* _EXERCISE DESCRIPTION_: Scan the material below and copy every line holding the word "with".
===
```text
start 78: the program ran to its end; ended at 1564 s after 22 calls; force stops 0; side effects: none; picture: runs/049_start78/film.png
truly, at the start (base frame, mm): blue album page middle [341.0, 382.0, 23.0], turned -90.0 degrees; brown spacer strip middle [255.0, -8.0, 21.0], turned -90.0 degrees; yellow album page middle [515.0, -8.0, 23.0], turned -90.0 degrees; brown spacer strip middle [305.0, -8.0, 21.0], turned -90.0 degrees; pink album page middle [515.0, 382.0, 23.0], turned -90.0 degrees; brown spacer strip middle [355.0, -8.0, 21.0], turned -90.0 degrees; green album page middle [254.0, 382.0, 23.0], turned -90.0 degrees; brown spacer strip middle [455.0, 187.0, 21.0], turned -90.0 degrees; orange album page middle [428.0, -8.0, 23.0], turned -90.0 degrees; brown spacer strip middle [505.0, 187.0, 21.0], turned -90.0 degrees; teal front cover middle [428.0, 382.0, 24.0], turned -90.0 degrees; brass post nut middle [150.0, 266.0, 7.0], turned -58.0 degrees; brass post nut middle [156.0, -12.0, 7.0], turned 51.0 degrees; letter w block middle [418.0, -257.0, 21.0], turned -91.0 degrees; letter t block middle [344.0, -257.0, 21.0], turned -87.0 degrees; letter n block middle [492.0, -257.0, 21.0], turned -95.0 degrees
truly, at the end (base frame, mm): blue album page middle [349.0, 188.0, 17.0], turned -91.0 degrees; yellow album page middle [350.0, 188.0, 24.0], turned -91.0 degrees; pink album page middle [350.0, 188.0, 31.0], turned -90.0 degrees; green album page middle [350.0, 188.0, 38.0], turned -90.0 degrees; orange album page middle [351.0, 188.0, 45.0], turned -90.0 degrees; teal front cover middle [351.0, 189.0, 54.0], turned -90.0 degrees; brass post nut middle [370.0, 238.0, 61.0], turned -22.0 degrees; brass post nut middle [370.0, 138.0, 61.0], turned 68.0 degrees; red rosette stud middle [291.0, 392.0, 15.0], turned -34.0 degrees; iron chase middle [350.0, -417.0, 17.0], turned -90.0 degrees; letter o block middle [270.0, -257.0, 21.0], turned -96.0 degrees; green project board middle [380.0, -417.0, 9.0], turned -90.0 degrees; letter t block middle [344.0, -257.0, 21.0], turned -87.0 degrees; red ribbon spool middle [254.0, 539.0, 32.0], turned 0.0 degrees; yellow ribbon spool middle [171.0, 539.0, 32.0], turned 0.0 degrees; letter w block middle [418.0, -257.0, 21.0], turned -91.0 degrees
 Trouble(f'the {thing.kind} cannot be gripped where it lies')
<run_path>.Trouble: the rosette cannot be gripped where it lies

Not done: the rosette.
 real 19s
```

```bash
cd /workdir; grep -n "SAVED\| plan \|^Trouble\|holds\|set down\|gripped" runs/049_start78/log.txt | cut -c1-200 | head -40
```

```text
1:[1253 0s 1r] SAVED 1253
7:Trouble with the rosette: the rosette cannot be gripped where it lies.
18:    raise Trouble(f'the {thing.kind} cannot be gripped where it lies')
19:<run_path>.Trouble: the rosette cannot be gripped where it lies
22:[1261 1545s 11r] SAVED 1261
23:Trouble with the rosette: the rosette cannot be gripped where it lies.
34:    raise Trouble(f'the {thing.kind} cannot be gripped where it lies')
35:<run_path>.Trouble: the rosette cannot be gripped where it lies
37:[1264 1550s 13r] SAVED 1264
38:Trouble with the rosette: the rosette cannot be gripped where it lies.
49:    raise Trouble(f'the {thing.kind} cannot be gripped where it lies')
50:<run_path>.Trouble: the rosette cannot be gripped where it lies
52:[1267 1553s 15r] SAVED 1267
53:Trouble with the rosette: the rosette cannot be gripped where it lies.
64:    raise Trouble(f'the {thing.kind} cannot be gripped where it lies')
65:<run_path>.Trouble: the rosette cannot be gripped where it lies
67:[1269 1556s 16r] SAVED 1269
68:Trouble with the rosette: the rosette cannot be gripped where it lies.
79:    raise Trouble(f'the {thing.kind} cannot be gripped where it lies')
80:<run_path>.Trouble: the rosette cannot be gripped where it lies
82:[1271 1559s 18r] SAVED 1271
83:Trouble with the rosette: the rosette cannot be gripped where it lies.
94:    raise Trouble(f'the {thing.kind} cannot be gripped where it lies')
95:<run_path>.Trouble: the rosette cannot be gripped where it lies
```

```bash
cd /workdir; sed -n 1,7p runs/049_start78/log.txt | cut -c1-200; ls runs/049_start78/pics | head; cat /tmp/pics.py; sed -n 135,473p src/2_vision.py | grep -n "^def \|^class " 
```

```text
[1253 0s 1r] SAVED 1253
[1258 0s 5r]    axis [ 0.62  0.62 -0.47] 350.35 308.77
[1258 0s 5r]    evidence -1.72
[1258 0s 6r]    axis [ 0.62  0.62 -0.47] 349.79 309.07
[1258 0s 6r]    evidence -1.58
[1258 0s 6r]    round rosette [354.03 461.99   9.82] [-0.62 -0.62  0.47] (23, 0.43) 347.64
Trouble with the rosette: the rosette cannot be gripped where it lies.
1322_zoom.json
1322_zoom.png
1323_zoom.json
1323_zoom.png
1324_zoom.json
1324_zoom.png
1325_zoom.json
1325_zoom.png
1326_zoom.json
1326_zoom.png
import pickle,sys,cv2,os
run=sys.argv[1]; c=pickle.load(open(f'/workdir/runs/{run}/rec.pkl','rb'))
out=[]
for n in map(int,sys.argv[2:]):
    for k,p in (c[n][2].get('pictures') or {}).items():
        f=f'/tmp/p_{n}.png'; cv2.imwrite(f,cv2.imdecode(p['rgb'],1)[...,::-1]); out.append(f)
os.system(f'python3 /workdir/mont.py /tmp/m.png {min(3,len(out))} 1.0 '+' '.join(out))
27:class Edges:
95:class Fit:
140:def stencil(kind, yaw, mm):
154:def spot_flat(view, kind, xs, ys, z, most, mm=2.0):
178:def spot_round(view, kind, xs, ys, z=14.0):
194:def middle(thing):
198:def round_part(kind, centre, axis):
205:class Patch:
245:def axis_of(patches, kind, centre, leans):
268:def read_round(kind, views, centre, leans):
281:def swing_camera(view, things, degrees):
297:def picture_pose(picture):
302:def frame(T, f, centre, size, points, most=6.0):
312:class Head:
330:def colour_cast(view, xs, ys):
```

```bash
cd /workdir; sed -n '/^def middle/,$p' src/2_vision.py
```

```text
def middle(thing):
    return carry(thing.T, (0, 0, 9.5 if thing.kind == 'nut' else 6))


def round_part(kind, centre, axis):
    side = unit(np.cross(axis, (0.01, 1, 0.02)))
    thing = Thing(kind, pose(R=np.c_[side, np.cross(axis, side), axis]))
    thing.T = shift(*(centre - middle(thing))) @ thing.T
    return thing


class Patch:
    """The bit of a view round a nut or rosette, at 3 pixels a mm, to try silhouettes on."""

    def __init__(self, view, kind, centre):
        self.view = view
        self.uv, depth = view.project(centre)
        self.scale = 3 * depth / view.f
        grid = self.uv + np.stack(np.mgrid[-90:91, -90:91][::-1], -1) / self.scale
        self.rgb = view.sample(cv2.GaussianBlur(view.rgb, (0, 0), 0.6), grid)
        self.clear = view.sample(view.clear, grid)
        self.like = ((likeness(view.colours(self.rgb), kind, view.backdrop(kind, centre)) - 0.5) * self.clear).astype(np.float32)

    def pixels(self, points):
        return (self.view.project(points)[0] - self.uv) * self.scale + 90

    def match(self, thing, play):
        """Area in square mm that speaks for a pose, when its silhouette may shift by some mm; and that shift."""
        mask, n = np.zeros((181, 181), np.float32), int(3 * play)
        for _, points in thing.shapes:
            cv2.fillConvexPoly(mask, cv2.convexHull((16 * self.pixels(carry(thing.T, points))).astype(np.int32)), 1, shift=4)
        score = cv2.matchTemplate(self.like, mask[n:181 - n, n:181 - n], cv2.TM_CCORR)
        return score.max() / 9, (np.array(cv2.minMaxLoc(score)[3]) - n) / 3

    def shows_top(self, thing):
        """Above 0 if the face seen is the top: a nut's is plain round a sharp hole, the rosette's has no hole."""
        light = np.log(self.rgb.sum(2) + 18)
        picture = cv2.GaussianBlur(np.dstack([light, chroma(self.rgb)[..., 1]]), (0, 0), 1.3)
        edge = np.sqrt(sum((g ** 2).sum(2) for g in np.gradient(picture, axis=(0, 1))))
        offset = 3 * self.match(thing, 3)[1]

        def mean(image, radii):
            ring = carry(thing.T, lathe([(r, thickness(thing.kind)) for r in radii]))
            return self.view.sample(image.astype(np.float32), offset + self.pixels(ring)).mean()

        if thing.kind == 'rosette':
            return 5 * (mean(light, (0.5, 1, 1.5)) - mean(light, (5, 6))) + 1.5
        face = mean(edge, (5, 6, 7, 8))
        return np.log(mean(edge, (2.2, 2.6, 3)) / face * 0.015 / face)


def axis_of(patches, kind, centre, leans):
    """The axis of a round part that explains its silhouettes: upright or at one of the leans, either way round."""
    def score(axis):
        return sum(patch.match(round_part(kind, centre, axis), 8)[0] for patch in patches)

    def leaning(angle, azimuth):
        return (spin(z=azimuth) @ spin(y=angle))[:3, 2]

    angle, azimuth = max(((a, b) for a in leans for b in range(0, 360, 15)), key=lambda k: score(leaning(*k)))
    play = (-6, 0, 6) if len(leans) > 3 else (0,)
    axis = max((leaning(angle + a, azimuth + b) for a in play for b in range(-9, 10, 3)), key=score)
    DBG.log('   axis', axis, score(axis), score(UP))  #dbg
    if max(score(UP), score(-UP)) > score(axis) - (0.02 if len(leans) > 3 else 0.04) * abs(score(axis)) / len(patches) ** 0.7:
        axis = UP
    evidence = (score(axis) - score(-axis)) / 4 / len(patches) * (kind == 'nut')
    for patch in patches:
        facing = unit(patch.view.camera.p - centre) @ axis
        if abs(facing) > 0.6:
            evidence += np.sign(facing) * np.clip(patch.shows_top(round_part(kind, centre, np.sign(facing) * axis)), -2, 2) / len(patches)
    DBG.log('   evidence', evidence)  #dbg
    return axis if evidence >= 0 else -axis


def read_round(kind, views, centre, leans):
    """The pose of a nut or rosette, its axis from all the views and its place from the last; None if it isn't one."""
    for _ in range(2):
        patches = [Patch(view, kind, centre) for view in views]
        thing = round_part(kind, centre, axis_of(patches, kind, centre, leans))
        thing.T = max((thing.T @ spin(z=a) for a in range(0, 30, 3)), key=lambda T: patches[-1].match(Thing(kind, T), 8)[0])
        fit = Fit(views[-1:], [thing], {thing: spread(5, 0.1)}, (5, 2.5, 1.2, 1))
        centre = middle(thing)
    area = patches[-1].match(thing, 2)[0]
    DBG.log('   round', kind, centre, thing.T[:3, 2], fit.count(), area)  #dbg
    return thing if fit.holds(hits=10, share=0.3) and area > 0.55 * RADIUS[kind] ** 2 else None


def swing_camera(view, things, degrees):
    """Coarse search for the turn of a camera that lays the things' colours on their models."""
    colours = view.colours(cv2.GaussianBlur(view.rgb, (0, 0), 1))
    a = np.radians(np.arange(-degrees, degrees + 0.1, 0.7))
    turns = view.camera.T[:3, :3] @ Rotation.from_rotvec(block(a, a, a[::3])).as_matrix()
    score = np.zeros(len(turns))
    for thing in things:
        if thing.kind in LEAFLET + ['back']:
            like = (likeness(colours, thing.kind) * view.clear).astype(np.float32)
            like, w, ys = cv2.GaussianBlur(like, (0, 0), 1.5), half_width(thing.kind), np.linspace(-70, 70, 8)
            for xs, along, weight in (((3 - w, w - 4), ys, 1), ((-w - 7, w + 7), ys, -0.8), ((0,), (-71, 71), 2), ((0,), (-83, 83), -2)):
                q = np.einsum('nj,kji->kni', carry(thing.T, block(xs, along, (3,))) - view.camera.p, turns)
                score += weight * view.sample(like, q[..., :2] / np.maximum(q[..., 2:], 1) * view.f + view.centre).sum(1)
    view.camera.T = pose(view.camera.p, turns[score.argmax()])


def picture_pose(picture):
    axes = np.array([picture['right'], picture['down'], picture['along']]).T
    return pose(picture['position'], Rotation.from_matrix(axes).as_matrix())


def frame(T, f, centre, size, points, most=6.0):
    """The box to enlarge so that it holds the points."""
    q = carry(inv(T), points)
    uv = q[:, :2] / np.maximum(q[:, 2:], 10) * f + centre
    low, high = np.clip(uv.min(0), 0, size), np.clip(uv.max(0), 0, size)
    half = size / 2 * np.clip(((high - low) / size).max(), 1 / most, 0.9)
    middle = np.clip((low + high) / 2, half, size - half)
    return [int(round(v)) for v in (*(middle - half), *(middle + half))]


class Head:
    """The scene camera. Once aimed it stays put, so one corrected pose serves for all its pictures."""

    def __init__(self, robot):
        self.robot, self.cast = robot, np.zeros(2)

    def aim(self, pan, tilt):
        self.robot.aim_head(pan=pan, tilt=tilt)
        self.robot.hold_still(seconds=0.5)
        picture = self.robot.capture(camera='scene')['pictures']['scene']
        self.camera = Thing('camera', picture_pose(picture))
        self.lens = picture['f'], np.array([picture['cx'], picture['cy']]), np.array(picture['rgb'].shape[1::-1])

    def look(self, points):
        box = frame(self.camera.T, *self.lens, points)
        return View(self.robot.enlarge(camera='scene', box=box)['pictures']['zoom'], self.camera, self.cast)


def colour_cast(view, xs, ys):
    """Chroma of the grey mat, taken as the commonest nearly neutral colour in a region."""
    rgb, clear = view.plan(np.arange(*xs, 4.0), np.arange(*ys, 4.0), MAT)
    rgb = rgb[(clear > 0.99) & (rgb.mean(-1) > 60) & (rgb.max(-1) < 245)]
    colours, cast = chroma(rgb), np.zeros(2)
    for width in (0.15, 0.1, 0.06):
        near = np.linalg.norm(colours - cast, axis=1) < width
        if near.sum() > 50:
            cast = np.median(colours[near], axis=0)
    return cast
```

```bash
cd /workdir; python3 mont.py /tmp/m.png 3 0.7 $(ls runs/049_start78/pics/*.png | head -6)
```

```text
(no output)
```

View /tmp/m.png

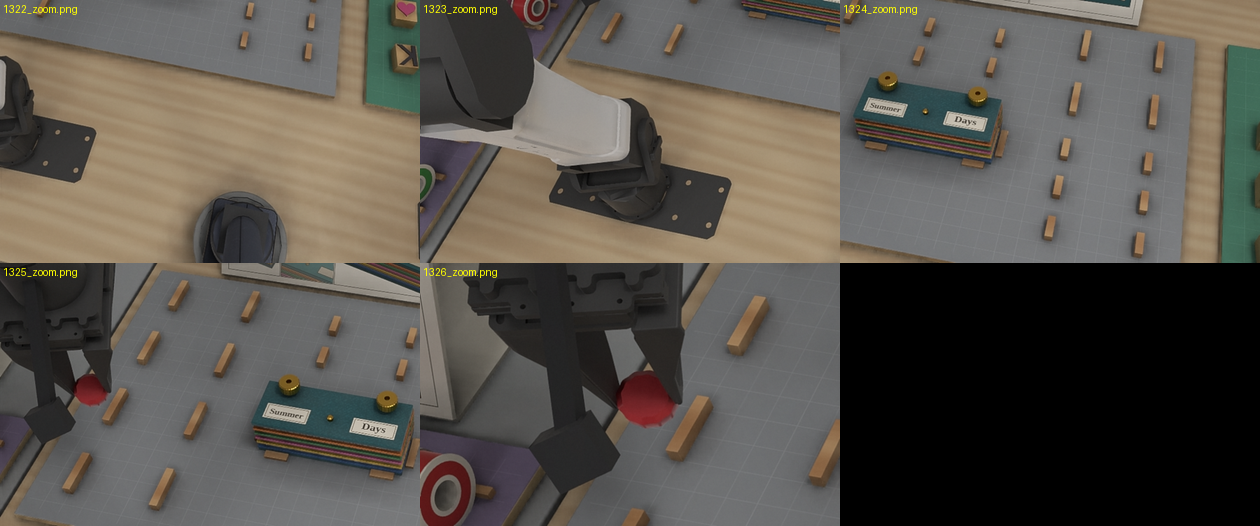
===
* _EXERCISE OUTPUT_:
7:Trouble with the rosette: the rosette cannot be gripped where it lies.
23:Trouble with the rosette: the rosette cannot be gripped where it lies.
38:Trouble with the rosette: the rosette cannot be gripped where it lies.
53:Trouble with the rosette: the rosette cannot be gripped where it lies.
68:Trouble with the rosette: the rosette cannot be gripped where it lies.
83:Trouble with the rosette: the rosette cannot be gripped where it lies.
Trouble with the rosette: the rosette cannot be gripped where it lies.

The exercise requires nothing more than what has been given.